To spread the word about the team and fund raising, Amy proudly wears her "Cougar Rocketry" T-shirt during her 25-hour-per-week job as a cashier at the Bill's Dandy Dollar grocery store.
The endless fund raising is growing tiresome, said Ashley, in part because it's taking away from the time that could be used for rocketry.
"I don't think other teams had as much difficulty as we did because we're from such a poor area," she said.
Still, working with rockets has been a life-changing experience. Alicia and Ashley both hope to join the military, with Alicia enlisting in the Navy to focus on meteorology. Ashley is planning to apply to the Air Force Academy, though she may want to stay closer to home and go to Penn State, she said.

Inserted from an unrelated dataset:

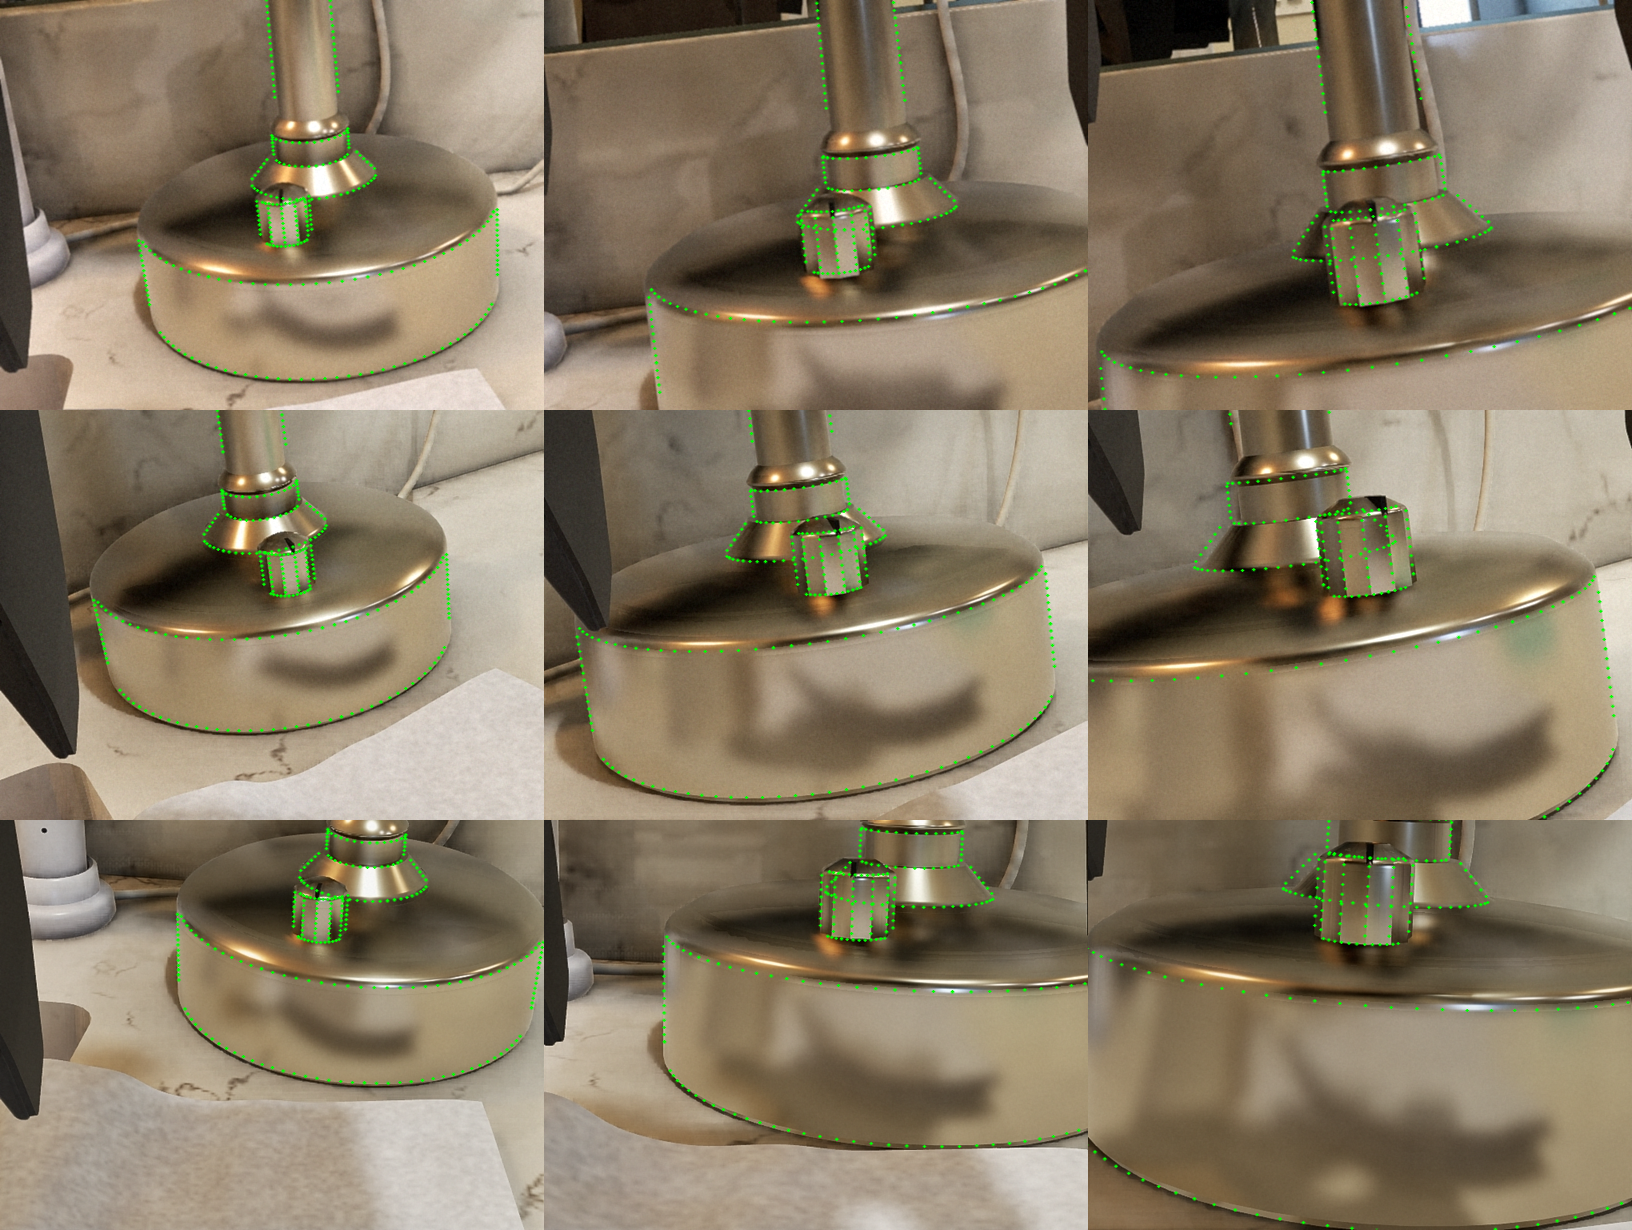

For Amy, rockets are just a hobby, and working with wolves is her career dream. For financial reasons, she's planning to go to Westmoreland County Community College next year, hoping to transfer to Penn State University or Thiel College for a four-year zoology degree.
She credits Mr. Gilbert with opening her eyes to the possibilities beyond Herminie, where horses graze in a yard just off the town's main street.
"This is an old coal town. If you're from here, you're stuck around here," said Amy. "He's giving us a way out."
This is Mr. Gilbert's fourth year coaching the rocket team and he estimates that he spends about 300 unpaid hours per year working with them. With the competition coming up soon, he's now regularly hosting weekend rocket club meetings at his house in Greensburg.
To put her own experience in perspective, Ashley likes to watch the movie "October Sky," a true story about a group of "rocket boys" in a 1950s West Virginia coal town who competed in rocket competitions rather than work in the mines.
"Gilbert is our Mrs. Riley," she said, referencing the teacher in the movie who believes in the boys and encourages them to go to college. "And we're the rocket boys."